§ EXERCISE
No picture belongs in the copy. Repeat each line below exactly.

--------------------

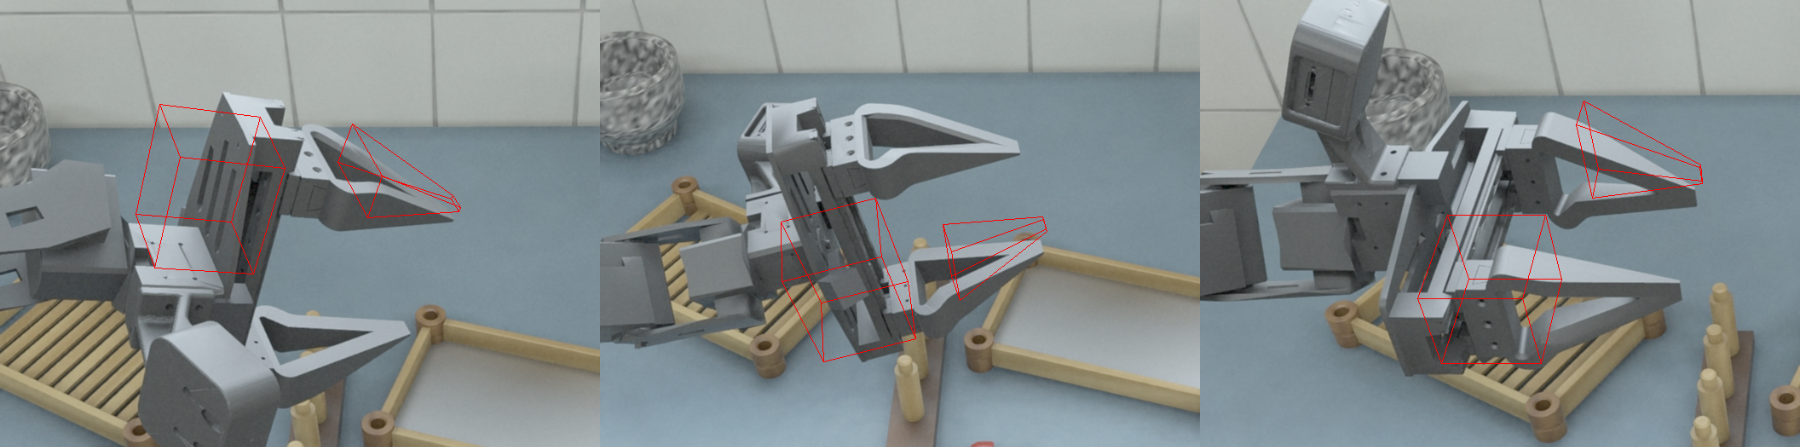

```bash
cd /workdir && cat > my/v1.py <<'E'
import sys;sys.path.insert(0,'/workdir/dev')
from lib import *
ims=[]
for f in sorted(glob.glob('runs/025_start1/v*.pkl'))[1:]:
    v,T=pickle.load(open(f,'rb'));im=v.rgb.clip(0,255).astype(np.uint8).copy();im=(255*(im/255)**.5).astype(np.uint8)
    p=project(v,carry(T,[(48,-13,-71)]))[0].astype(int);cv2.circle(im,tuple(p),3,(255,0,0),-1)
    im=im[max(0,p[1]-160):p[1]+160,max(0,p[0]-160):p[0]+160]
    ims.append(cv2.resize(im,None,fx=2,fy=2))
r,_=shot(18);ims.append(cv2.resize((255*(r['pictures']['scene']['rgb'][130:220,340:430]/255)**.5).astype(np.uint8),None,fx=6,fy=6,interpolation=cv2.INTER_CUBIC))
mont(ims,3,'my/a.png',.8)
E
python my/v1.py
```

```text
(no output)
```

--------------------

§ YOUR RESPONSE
```bash
cd /workdir && cat > my/v1.py <<'E'
import sys;sys.path.insert(0,'/workdir/dev')
from lib import *
ims=[]
for f in sorted(glob.glob('runs/025_start1/v*.pkl'))[1:]:
    v,T=pickle.load(open(f,'rb'));im=v.rgb.clip(0,255).astype(np.uint8).copy();im=(255*(im/255)**.5).astype(np.uint8)
    p=project(v,carry(T,[(48,-13,-71)]))[0].astype(int);cv2.circle(im,tuple(p),3,(255,0,0),-1)
    im=im[max(0,p[1]-160):p[1]+160,max(0,p[0]-160):p[0]+160]
    ims.append(cv2.resize(im,None,fx=2,fy=2))
r,_=shot(18);ims.append(cv2.resize((255*(r['pictures']['scene']['rgb'][130:220,340:430]/255)**.5).astype(np.uint8),None,fx=6,fy=6,interpolation=cv2.INTER_CUBIC))
mont(ims,3,'my/a.png',.8)
E
python my/v1.py
```

```text
(no output)
```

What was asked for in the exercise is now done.